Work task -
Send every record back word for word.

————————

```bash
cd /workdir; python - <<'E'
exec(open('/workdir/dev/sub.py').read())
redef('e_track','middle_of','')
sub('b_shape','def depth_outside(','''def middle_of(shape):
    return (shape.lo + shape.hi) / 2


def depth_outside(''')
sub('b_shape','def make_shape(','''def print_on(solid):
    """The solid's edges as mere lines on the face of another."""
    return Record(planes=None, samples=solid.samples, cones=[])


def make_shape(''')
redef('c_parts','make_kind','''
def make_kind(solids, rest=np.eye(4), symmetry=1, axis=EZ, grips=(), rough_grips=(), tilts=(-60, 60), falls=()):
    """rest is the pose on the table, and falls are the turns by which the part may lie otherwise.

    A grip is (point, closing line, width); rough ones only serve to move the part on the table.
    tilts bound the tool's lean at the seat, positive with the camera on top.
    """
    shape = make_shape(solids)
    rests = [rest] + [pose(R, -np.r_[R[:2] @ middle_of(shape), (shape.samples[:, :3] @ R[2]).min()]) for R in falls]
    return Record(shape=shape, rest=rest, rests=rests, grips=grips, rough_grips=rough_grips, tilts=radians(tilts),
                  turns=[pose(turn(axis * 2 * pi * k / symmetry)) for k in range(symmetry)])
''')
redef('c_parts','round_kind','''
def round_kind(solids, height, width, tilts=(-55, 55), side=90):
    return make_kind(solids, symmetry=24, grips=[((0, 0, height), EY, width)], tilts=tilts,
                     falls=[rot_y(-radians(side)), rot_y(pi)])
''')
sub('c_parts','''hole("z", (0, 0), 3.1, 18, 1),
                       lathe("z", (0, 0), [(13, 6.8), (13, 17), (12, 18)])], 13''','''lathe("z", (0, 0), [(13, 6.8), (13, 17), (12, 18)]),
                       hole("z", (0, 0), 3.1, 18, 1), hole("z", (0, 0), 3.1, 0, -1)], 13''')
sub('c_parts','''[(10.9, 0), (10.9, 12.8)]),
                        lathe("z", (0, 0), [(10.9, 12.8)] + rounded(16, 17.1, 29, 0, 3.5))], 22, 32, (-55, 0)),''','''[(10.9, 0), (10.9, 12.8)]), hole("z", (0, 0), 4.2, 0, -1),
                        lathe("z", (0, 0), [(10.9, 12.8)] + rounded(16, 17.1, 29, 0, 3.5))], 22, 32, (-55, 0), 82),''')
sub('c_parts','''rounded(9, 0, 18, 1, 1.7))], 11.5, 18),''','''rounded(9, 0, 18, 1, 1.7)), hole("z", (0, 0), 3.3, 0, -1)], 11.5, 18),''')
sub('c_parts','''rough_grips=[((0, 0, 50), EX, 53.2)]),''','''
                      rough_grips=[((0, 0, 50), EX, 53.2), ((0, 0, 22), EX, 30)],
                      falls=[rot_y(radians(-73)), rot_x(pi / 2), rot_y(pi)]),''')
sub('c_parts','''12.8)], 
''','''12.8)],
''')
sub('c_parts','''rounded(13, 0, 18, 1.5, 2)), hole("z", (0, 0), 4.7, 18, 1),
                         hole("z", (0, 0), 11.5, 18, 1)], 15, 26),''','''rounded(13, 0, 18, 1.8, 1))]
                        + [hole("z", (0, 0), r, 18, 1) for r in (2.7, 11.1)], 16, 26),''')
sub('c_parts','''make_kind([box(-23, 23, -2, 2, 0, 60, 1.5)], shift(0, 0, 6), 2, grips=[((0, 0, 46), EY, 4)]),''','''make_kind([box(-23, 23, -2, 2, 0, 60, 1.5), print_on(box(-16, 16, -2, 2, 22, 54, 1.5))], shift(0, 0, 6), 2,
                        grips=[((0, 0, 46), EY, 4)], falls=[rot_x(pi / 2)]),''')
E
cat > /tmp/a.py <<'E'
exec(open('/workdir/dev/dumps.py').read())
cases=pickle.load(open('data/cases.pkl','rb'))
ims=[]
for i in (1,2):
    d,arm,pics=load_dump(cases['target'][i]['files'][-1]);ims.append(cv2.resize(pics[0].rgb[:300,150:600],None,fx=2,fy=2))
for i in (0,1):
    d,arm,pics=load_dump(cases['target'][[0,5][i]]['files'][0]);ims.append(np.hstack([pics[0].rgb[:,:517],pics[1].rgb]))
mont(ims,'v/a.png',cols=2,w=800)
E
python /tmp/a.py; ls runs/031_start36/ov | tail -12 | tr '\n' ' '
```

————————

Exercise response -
```bash
cd /workdir; python - <<'E'
exec(open('/workdir/dev/sub.py').read())
redef('e_track','middle_of','')
sub('b_shape','def depth_outside(','''def middle_of(shape):
    return (shape.lo + shape.hi) / 2


def depth_outside(''')
sub('b_shape','def make_shape(','''def print_on(solid):
    """The solid's edges as mere lines on the face of another."""
    return Record(planes=None, samples=solid.samples, cones=[])


def make_shape(''')
redef('c_parts','make_kind','''
def make_kind(solids, rest=np.eye(4), symmetry=1, axis=EZ, grips=(), rough_grips=(), tilts=(-60, 60), falls=()):
    """rest is the pose on the table, and falls are the turns by which the part may lie otherwise.

    A grip is (point, closing line, width); rough ones only serve to move the part on the table.
    tilts bound the tool's lean at the seat, positive with the camera on top.
    """
    shape = make_shape(solids)
    rests = [rest] + [pose(R, -np.r_[R[:2] @ middle_of(shape), (shape.samples[:, :3] @ R[2]).min()]) for R in falls]
    return Record(shape=shape, rest=rest, rests=rests, grips=grips, rough_grips=rough_grips, tilts=radians(tilts),
                  turns=[pose(turn(axis * 2 * pi * k / symmetry)) for k in range(symmetry)])
''')
redef('c_parts','round_kind','''
def round_kind(solids, height, width, tilts=(-55, 55), side=90):
    return make_kind(solids, symmetry=24, grips=[((0, 0, height), EY, width)], tilts=tilts,
                     falls=[rot_y(-radians(side)), rot_y(pi)])
''')
sub('c_parts','''hole("z", (0, 0), 3.1, 18, 1),
                       lathe("z", (0, 0), [(13, 6.8), (13, 17), (12, 18)])], 13''','''lathe("z", (0, 0), [(13, 6.8), (13, 17), (12, 18)]),
                       hole("z", (0, 0), 3.1, 18, 1), hole("z", (0, 0), 3.1, 0, -1)], 13''')
sub('c_parts','''[(10.9, 0), (10.9, 12.8)]),
                        lathe("z", (0, 0), [(10.9, 12.8)] + rounded(16, 17.1, 29, 0, 3.5))], 22, 32, (-55, 0)),''','''[(10.9, 0), (10.9, 12.8)]), hole("z", (0, 0), 4.2, 0, -1),
                        lathe("z", (0, 0), [(10.9, 12.8)] + rounded(16, 17.1, 29, 0, 3.5))], 22, 32, (-55, 0), 82),''')
sub('c_parts','''rounded(9, 0, 18, 1, 1.7))], 11.5, 18),''','''rounded(9, 0, 18, 1, 1.7)), hole("z", (0, 0), 3.3, 0, -1)], 11.5, 18),''')
sub('c_parts','''rough_grips=[((0, 0, 50), EX, 53.2)]),''','''
                      rough_grips=[((0, 0, 50), EX, 53.2), ((0, 0, 22), EX, 30)],
                      falls=[rot_y(radians(-73)), rot_x(pi / 2), rot_y(pi)]),''')
sub('c_parts','''12.8)], 
''','''12.8)],
''')
sub('c_parts','''rounded(13, 0, 18, 1.5, 2)), hole("z", (0, 0), 4.7, 18, 1),
                         hole("z", (0, 0), 11.5, 18, 1)], 15, 26),''','''rounded(13, 0, 18, 1.8, 1))]
                        + [hole("z", (0, 0), r, 18, 1) for r in (2.7, 11.1)], 16, 26),''')
sub('c_parts','''make_kind([box(-23, 23, -2, 2, 0, 60, 1.5)], shift(0, 0, 6), 2, grips=[((0, 0, 46), EY, 4)]),''','''make_kind([box(-23, 23, -2, 2, 0, 60, 1.5), print_on(box(-16, 16, -2, 2, 22, 54, 1.5))], shift(0, 0, 6), 2,
                        grips=[((0, 0, 46), EY, 4)], falls=[rot_x(pi / 2)]),''')
E
cat > /tmp/a.py <<'E'
exec(open('/workdir/dev/dumps.py').read())
cases=pickle.load(open('data/cases.pkl','rb'))
ims=[]
for i in (1,2):
    d,arm,pics=load_dump(cases['target'][i]['files'][-1]);ims.append(cv2.resize(pics[0].rgb[:300,150:600],None,fx=2,fy=2))
for i in (0,1):
    d,arm,pics=load_dump(cases['target'][[0,5][i]]['files'][0]);ims.append(np.hstack([pics[0].rgb[:,:517],pics[1].rgb]))
mont(ims,'v/a.png',cols=2,w=800)
E
python /tmp/a.py; ls runs/031_start36/ov | tail -12 | tr '\n' ' '
```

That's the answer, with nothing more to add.